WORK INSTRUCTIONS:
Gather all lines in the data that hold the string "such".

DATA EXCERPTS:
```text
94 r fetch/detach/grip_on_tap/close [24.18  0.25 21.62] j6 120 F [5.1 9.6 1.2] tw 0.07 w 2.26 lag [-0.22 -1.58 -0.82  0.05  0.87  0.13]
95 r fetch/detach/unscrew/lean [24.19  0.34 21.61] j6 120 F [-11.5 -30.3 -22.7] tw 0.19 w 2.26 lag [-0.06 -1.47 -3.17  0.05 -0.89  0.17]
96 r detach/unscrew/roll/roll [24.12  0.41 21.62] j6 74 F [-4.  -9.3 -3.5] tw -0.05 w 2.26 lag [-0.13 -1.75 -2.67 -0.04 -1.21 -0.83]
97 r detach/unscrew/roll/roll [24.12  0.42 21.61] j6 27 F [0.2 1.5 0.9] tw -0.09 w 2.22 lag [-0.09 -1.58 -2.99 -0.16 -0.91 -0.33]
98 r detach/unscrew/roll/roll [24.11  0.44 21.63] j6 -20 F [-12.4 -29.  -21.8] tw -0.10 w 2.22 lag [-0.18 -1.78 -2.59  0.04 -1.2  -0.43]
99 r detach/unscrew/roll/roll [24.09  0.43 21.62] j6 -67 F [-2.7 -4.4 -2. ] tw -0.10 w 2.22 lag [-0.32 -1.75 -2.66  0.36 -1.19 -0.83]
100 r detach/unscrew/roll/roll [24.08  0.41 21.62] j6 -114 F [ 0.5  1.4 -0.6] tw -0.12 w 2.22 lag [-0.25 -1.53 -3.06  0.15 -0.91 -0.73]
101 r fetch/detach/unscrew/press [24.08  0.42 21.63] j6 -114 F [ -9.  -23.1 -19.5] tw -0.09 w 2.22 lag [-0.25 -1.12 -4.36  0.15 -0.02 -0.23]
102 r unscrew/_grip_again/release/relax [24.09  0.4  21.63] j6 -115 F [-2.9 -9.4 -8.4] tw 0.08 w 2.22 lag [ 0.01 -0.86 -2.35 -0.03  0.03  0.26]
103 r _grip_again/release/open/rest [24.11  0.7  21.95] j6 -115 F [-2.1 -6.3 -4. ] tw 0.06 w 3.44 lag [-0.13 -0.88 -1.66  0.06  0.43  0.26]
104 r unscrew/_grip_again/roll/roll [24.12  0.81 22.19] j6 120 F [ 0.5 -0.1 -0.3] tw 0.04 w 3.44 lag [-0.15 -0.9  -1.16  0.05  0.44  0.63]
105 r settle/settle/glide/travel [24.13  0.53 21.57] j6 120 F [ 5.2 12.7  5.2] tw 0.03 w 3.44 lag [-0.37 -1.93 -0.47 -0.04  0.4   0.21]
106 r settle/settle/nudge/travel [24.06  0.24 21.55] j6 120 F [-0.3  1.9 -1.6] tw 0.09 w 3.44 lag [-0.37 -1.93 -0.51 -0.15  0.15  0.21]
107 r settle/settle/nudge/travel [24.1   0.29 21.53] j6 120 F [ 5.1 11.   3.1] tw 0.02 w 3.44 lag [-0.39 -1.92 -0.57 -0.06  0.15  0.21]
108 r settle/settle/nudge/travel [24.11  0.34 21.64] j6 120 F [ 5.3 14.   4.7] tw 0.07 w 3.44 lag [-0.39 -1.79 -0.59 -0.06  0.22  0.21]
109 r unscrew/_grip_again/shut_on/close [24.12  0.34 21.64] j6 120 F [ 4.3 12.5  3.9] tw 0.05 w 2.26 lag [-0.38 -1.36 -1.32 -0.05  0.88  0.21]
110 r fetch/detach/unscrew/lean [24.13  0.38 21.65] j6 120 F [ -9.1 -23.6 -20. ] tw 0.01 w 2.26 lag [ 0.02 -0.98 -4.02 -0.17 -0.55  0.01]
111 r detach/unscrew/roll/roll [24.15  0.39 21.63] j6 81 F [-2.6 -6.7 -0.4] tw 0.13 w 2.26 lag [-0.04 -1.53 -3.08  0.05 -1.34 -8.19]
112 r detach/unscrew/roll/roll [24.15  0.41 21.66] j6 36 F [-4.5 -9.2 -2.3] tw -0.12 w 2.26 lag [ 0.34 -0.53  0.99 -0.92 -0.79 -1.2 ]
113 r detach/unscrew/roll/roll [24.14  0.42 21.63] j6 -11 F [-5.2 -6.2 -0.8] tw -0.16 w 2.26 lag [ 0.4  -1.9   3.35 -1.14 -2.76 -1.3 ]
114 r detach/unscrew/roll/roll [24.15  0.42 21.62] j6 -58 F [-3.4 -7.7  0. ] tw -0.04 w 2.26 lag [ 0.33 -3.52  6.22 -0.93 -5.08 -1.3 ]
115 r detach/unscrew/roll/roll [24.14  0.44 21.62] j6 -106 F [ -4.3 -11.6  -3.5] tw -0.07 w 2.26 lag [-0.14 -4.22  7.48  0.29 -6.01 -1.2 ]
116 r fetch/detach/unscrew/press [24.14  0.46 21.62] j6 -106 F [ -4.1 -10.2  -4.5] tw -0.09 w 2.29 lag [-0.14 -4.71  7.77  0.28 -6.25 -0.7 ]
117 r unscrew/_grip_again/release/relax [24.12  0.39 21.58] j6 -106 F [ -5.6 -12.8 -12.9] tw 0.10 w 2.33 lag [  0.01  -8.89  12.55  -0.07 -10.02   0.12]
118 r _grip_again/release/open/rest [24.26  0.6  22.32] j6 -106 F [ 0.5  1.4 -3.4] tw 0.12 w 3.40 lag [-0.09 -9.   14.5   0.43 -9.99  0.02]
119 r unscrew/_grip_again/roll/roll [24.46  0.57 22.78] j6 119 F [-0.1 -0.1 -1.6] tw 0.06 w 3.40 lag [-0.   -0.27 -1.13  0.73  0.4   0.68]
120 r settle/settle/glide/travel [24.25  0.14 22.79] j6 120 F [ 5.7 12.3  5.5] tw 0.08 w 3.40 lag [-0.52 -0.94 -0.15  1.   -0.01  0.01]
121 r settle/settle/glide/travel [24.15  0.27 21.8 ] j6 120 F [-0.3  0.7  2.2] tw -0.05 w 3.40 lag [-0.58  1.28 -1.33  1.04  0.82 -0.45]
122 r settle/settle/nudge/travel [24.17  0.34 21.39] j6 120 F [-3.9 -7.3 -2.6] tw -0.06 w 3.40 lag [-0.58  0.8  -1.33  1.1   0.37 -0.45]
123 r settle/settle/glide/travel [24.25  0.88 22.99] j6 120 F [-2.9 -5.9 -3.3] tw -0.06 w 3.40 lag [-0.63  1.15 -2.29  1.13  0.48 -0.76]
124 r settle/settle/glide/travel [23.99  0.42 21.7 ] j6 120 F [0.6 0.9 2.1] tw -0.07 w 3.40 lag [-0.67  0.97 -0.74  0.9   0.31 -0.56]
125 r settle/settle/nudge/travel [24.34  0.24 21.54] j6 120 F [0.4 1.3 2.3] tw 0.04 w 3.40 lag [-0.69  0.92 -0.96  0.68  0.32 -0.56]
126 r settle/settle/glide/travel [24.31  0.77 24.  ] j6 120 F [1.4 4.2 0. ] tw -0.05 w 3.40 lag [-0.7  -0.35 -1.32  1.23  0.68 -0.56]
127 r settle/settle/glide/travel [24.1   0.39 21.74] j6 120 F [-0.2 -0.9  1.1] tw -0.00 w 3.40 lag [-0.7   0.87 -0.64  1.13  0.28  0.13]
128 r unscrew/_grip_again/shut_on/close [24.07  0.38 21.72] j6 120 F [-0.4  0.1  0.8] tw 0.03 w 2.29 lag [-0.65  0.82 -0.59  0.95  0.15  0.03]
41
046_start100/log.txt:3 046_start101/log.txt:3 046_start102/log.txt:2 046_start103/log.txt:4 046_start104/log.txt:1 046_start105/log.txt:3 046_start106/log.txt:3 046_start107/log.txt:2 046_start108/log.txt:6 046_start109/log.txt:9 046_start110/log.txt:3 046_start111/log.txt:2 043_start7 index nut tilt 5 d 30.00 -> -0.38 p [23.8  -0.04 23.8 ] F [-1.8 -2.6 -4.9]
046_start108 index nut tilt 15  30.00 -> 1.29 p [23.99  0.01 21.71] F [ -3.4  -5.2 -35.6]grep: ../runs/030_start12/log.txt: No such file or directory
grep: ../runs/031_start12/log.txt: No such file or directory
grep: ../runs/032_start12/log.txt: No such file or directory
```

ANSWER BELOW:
046_start108 index nut tilt 15  30.00 -> 1.29 p [23.99  0.01 21.71] F [ -3.4  -5.2 -35.6]grep: ../runs/030_start12/log.txt: No such file or directory
grep: ../runs/031_start12/log.txt: No such file or directory
grep: ../runs/032_start12/log.txt: No such file or directory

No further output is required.